Por cierto, río no, en todo caso oasis es encontrar a personas que mantienen la bella costumbre de leer libros en papel, de esos en los que todavía se hace el gesto de pasar páginas provocando una especie de crujido tenue que acaba por volverse inaudible puesto que en cada parada suben más pasajeros. Hacerse un hueco es puro Tetris. No obstante, a pesar de la falta de espacio y hasta de aire, hay quien tiene ganas de cháchara. Aun no prestando atención a la conversación, ya sabes, por las ojeras que tú también llevas puestas, que las exigencias son altas y los sueldos bajos. Y, al lado, los estudiantes que barren el suelo con sus mochilas y sostienen los apuntes con los dedos agarrotados y los nervios tensionándoles la cara cruzan los dedos con el objetivo de ahuyentar escenarios futuros probables.
“Fucking mileuristas”, pensarán algunos de los que comparten vagón, como si por decirlo fueran a dejar de serlo, pudieran librarse de sus desplazamientos en Renfe o jubilarse a los 30. Ja, ja, ja.
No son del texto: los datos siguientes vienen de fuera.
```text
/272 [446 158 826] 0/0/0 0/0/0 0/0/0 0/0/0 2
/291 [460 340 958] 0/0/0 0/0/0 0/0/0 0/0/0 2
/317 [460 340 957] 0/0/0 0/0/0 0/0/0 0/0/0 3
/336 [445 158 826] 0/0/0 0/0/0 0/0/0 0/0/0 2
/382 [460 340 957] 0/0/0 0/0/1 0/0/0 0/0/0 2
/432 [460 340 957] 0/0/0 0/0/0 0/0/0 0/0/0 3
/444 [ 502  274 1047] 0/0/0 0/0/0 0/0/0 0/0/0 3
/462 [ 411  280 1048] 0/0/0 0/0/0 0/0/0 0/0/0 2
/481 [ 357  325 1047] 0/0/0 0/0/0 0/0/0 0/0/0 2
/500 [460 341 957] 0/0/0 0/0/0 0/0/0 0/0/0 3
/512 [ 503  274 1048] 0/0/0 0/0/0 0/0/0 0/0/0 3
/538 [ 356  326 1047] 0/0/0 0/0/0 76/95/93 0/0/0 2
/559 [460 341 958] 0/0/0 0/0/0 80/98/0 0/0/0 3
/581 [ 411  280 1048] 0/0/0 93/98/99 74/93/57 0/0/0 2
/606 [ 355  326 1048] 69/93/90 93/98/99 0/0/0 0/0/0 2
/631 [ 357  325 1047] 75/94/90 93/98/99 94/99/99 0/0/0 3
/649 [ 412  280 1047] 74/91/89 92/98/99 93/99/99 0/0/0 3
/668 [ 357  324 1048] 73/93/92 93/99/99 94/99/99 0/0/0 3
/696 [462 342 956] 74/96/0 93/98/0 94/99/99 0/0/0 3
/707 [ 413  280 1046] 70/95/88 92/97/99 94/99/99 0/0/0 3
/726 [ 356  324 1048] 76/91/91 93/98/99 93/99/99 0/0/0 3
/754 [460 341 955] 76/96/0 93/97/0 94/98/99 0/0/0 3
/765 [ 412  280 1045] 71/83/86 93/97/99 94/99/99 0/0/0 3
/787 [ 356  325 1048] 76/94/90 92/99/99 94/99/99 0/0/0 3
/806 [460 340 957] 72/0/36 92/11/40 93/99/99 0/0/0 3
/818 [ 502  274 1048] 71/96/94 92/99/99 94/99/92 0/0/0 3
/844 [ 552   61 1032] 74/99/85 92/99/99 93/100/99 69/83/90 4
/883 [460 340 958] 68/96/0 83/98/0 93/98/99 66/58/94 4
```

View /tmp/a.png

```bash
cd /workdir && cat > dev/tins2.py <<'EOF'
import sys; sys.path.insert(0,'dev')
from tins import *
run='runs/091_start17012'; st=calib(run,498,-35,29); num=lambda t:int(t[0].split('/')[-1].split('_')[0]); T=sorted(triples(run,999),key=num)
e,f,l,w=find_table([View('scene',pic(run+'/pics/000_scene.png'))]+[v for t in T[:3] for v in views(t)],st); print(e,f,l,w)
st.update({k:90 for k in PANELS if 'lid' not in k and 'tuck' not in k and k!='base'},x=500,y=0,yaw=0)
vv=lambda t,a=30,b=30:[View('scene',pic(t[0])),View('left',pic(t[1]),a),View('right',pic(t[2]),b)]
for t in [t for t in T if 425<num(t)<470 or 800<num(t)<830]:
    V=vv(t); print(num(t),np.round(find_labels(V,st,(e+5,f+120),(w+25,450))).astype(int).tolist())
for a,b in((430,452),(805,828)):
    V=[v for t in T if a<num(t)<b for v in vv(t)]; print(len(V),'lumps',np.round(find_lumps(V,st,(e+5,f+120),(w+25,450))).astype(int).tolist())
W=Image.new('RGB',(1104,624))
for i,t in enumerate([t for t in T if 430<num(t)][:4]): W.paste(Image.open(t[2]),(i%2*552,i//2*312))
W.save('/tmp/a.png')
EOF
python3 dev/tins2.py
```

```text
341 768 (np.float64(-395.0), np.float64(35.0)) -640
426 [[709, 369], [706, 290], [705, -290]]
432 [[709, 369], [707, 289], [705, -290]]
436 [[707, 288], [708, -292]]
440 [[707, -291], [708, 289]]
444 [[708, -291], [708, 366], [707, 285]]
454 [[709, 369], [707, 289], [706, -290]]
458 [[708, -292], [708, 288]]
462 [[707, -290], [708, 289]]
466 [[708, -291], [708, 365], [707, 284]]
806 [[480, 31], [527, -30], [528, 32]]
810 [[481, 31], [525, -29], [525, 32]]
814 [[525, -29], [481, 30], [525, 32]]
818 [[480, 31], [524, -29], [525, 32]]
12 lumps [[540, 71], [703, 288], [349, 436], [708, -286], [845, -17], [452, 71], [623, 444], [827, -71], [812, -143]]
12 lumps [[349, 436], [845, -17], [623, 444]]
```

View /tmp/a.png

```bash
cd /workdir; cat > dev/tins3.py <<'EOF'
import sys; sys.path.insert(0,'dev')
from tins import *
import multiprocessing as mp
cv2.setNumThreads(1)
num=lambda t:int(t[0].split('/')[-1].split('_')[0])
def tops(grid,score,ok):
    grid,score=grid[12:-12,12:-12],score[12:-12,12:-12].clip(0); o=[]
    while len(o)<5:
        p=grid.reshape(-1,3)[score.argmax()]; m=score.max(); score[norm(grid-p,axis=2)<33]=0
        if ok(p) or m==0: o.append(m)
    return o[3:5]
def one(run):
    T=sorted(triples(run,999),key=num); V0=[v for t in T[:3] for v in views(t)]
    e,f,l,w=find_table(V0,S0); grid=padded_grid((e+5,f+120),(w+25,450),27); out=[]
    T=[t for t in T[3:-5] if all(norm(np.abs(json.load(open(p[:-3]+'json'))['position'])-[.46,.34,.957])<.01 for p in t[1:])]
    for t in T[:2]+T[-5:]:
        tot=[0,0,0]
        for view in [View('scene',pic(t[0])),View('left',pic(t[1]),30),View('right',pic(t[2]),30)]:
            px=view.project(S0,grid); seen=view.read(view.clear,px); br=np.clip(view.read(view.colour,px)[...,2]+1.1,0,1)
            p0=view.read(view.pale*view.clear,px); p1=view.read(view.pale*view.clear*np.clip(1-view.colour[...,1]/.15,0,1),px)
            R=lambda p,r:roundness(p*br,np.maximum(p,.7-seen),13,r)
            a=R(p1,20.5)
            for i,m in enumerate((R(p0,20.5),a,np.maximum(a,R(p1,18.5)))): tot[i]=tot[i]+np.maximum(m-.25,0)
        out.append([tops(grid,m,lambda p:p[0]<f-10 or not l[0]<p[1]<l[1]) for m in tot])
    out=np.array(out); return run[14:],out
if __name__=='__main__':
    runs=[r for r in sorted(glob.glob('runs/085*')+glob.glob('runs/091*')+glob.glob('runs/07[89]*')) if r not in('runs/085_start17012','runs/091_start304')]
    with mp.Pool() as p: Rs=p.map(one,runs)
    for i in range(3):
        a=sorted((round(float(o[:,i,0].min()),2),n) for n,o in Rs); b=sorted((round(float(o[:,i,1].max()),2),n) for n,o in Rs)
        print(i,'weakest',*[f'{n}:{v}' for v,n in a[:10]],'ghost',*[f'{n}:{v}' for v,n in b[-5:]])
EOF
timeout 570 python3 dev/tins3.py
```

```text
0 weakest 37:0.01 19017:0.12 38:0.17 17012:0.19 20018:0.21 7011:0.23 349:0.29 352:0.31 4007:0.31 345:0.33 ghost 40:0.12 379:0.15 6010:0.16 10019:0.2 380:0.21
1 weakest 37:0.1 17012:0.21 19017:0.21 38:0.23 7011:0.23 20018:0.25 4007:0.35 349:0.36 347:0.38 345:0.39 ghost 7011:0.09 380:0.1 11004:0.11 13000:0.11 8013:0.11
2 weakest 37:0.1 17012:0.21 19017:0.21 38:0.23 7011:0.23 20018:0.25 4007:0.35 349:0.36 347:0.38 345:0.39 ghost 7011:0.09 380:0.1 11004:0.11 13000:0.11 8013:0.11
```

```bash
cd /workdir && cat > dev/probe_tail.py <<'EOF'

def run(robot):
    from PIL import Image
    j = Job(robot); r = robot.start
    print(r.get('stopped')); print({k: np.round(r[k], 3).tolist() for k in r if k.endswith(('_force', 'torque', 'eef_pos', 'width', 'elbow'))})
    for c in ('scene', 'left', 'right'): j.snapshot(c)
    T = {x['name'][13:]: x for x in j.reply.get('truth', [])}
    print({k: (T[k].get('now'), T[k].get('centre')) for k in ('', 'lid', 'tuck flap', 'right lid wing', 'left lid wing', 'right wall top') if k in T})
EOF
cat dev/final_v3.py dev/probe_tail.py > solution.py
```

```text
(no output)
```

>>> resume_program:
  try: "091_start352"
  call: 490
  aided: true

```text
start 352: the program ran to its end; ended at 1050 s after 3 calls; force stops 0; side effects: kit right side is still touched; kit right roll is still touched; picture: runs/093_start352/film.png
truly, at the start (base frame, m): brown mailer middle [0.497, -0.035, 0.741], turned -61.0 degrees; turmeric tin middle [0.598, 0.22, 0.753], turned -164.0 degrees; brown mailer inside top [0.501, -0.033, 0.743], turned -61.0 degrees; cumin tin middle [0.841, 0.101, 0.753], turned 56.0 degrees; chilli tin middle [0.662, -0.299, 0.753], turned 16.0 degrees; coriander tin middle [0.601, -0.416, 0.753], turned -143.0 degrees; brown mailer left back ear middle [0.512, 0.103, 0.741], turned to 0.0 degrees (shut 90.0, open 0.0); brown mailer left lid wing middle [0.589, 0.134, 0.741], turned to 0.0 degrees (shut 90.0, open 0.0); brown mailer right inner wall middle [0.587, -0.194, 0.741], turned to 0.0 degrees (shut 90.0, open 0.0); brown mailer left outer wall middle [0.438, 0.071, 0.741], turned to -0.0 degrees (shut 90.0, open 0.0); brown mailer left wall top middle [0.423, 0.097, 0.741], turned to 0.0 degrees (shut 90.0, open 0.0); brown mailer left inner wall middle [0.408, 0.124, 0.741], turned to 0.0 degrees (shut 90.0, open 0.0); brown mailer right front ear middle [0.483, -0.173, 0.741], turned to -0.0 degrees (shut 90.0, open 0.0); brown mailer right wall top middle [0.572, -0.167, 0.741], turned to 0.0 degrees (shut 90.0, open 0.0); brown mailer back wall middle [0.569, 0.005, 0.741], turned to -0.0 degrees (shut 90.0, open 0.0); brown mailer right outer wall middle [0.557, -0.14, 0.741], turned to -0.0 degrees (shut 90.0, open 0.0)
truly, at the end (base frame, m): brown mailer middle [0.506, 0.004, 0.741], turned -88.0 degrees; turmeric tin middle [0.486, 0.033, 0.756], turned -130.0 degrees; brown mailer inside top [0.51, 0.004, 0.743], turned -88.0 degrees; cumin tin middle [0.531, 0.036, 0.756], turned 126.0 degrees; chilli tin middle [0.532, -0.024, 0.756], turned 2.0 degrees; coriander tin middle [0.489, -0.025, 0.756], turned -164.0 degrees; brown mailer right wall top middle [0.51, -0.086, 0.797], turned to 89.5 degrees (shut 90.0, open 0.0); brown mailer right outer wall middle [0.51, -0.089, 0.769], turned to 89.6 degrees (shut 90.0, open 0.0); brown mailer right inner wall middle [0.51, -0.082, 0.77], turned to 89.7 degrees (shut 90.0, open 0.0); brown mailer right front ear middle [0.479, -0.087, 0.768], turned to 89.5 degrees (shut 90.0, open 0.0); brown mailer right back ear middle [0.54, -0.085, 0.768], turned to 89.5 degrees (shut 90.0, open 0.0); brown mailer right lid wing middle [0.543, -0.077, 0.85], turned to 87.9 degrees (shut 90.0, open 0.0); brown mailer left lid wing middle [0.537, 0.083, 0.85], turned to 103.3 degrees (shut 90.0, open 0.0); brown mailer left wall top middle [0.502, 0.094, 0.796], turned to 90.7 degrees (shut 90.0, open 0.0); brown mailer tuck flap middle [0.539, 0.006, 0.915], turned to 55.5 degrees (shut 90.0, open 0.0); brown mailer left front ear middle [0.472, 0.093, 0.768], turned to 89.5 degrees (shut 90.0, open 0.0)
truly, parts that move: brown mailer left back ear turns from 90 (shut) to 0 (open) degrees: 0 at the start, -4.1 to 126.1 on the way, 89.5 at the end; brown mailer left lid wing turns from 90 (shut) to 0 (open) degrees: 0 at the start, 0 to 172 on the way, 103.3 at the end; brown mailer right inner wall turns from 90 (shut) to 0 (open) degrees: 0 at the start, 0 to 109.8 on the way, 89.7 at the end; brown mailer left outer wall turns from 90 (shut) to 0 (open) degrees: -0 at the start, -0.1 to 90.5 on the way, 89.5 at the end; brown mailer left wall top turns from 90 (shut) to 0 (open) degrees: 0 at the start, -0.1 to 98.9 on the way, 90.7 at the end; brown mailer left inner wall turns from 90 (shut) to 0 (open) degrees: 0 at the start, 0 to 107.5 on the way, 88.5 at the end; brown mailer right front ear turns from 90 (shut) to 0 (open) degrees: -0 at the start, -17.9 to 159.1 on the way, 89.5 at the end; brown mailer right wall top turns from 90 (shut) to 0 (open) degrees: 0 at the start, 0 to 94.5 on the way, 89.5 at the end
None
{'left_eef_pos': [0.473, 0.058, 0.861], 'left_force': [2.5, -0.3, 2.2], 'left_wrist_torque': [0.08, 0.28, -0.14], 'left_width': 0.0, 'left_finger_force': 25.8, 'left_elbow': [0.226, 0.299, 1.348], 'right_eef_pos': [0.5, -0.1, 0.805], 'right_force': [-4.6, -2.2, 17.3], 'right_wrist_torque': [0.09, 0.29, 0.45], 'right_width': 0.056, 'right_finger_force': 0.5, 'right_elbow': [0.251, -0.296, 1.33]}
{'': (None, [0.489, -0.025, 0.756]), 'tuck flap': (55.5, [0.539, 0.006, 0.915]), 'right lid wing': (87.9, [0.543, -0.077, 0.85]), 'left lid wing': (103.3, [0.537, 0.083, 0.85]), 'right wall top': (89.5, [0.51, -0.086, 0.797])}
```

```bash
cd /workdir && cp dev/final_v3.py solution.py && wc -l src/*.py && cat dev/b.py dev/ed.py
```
Y, mientras tanto, en invierno, los abrigos hacen frufru al rozarse. Los roces deliberados con algo que no sea el abrigo granjean hostias en toa la cara o, cuanto menos, sus buenos gritos. Lo más parecido a la paz es poder quedarse mirando por esas ventanas con cristal ahumado y dejar atrás los edificios vacíos, las carreteras abarrotadas y las estaciones llenas porque el tren anterior se ha estropeado. Otra vez. O responder a la sonrisa del bebé que está sentando enfrente. ¿Acaso eso que dura tan poco es el nirvana? Pues ni tiempo te da a averiguarlo, ya que enseguida vuelven el trasiego, la mezcla de acentos, colores y dolores de espalda puesto que hay mudanzas, vidas o mercancías que se llevan a cuestas. En esta época, además, son viajeros habituales los repartidores que sujetan la bici con una mano y con la otra el envío de turno. En sus ojos se localizan, sin necesidad de GPS, las ganas de acabar con todo y volver a casa.
No sé si casa pero sí hogar le encantaría tener a la persona que pide, bueno, para él y para su familia, porque se quedó sin trabajo, y a ver qué hace ahora a esta edad. Y cuando aún estás buscando unos euros en el fondo del bolsillo, llega el “hola, buenos días, un poquito de música para amenizar su viaje”. Qué bonita voz. A la chica se le olvida la letra y pide perdón, como si nos debiera algo y no nosotros a ella, que le ha puesto belleza a este trayecto.
Pi, pi, pi. Tu estación y quién sabe, quizá también, alguna identificación por perfil racial.
Al fin sales con la sensación de haber pasado ahí días y es tan temprano y tan invierno que ni el sol ha aparecido.